Simply put, Draftsman attempts to provide a universal solution to the task of creating and manipulating Factorio blueprint strings, which are compressed text strings used by players to share their constructions easily with others. Draftsman allows users to programmatically create these strings via script, allowing for designs that would normally be too tedious to design by hand, such as combinator computer compilers, image-to-blueprint converters, pumpjack placers, as well as any other complex or repetitive design better suited for a computer's touch.

For a user-friendly timeline of how this project came about, as well as some pretty illustrations of it's capabilities, you can read an article written for the amazing fan-run community spotlight website Alt-F4.

For more information on what exactly Draftsman is and does, as well as its intended purpose and philosophy, you can read the documentation here.

For more examples on what exactly you can do with Draftsman, take a look at the examples folder.

Features


Usage

Installation:

pip install factorio-draftsman

This will install the latest version of Draftsman with a set of pre-generated data from the latest version of vanilla Factorio.

If you want to have the same data validation that Draftsman provides for vanilla data with mods as well, you can re-generate this data with the command line tool draftsman-update, which is described in detail here.

Testing with unittest:

python -m unittest discover

Note that testing currently is only guaranteed to work with a vanilla install.

Coverage with coverage:

coverage run

How to use mods with Draftsman:

Determine where your mods are installed; you can either copy the mods you want into the local site-packages/draftsman/factorio-mods folder where Draftsman is installed (which it looks in by default), or you can specify an external path with the -p or --path argument which can point to your Factorio mods folder or anywhere else convenient.

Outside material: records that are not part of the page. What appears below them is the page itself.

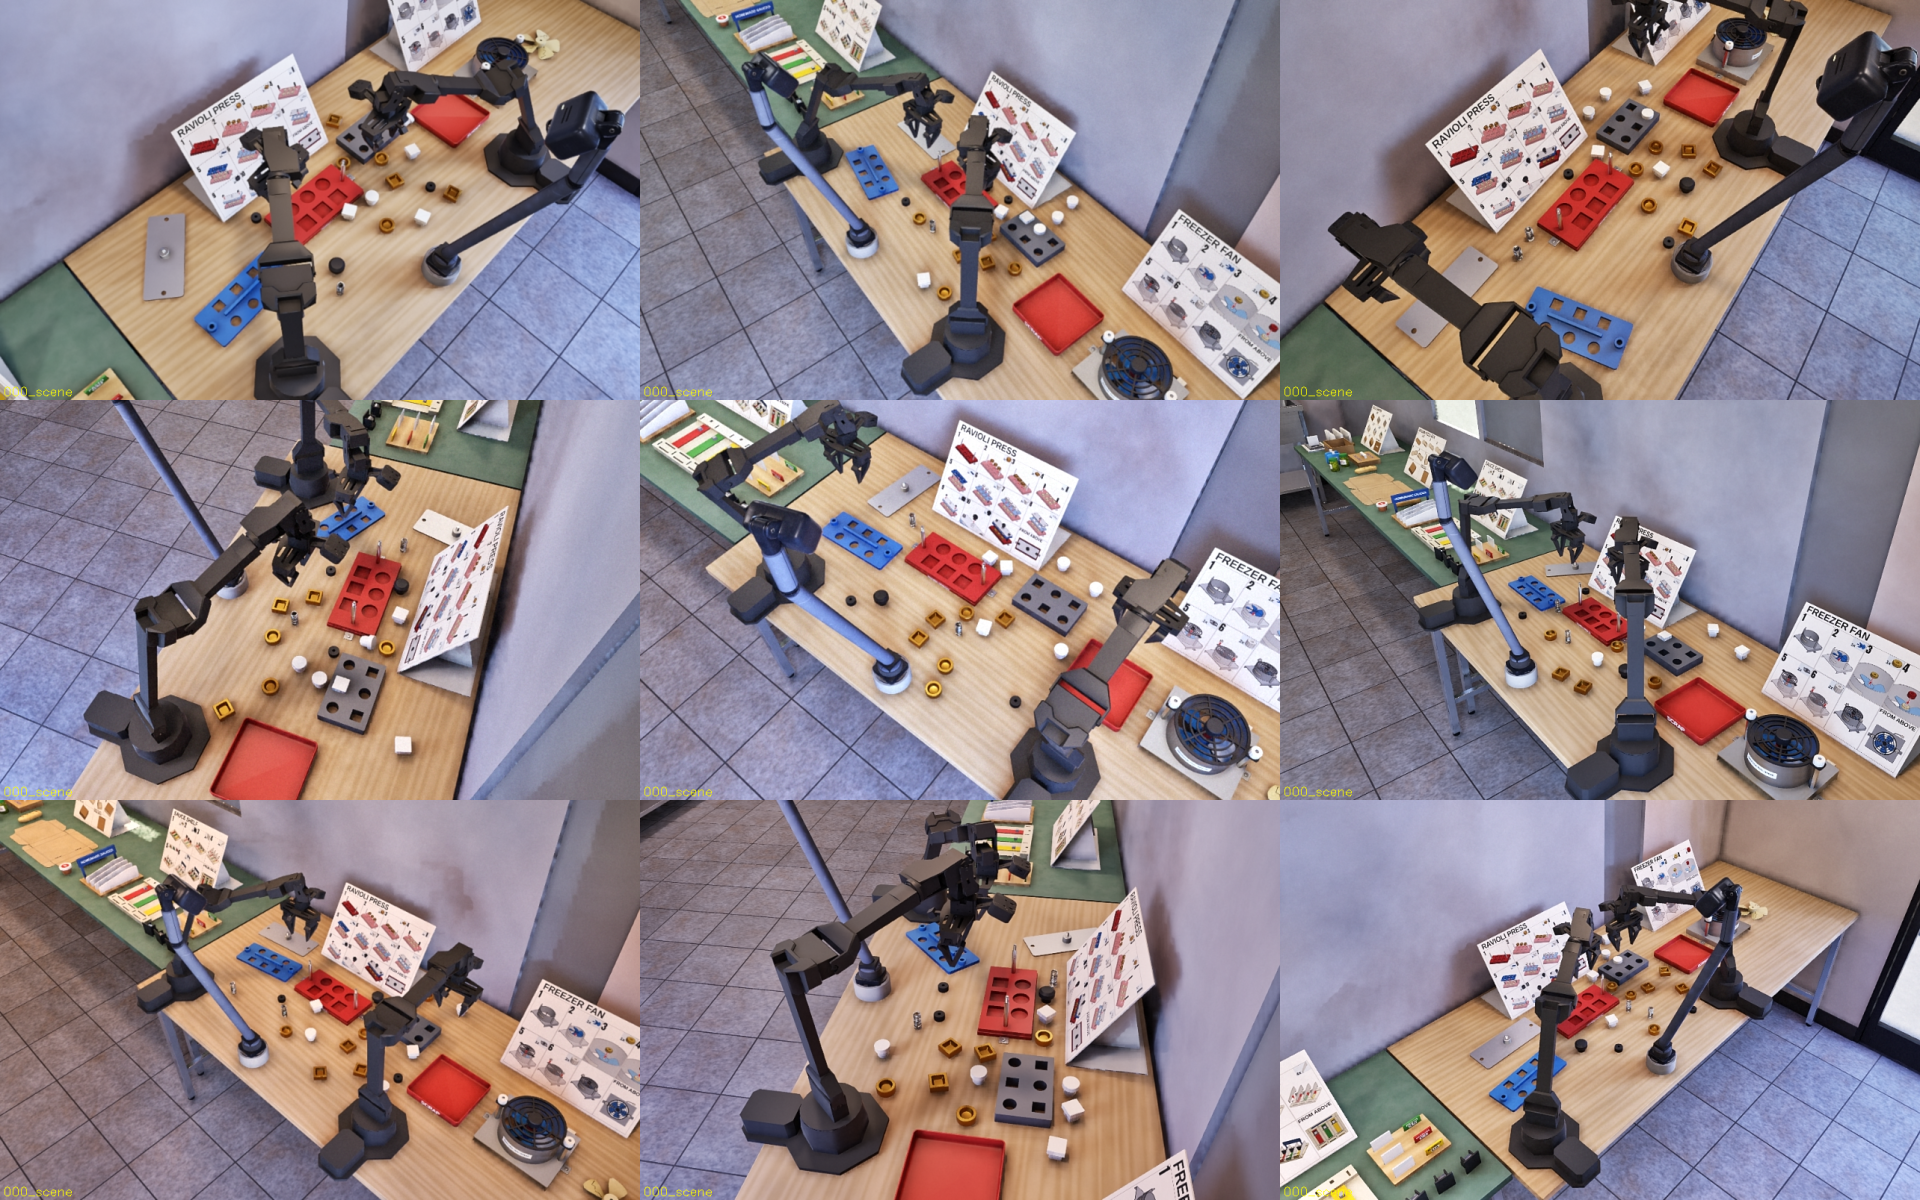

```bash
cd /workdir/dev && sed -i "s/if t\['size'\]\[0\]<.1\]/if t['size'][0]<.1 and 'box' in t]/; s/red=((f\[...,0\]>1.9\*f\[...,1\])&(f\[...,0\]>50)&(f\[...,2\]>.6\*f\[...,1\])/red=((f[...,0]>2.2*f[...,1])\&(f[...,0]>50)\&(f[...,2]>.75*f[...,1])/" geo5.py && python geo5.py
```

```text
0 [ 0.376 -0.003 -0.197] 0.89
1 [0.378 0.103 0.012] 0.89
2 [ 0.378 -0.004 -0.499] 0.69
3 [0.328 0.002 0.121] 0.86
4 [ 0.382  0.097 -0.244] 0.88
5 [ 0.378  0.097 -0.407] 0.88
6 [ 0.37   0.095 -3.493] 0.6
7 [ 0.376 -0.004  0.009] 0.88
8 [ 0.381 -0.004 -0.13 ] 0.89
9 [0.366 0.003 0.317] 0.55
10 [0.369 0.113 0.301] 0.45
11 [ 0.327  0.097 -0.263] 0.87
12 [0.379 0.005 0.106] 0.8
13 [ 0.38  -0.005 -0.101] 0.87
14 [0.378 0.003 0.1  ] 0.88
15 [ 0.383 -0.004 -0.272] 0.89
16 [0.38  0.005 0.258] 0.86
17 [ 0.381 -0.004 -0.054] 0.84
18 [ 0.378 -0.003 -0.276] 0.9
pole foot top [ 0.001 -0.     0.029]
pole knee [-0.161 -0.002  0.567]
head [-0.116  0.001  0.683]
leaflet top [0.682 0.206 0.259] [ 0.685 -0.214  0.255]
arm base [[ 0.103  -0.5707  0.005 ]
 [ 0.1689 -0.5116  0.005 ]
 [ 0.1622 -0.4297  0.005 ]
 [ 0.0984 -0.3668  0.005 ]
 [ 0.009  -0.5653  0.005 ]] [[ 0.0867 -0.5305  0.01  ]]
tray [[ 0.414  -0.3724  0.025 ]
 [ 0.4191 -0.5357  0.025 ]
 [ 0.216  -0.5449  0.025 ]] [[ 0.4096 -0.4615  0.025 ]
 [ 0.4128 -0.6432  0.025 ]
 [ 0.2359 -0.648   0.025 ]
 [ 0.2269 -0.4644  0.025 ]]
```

Then, simply call draftsman-update or draftsman-update --path some/path/to/mods to automatically update the data associated with that Draftsman installation.

draftsman-update can also be called in script via the method draftsman.env:update() if you want to change the mod list on the fly:

# my_update_script.py
from draftsman.env import update
update(verbose=True, path="some/path") # equivalent to 'draftsman-update -v -p some/path'

Both mod-info.json and mod-settings.dat are recognized by draftsman-update, so you can also just change the settings in either of those and the loading process will adjust as well.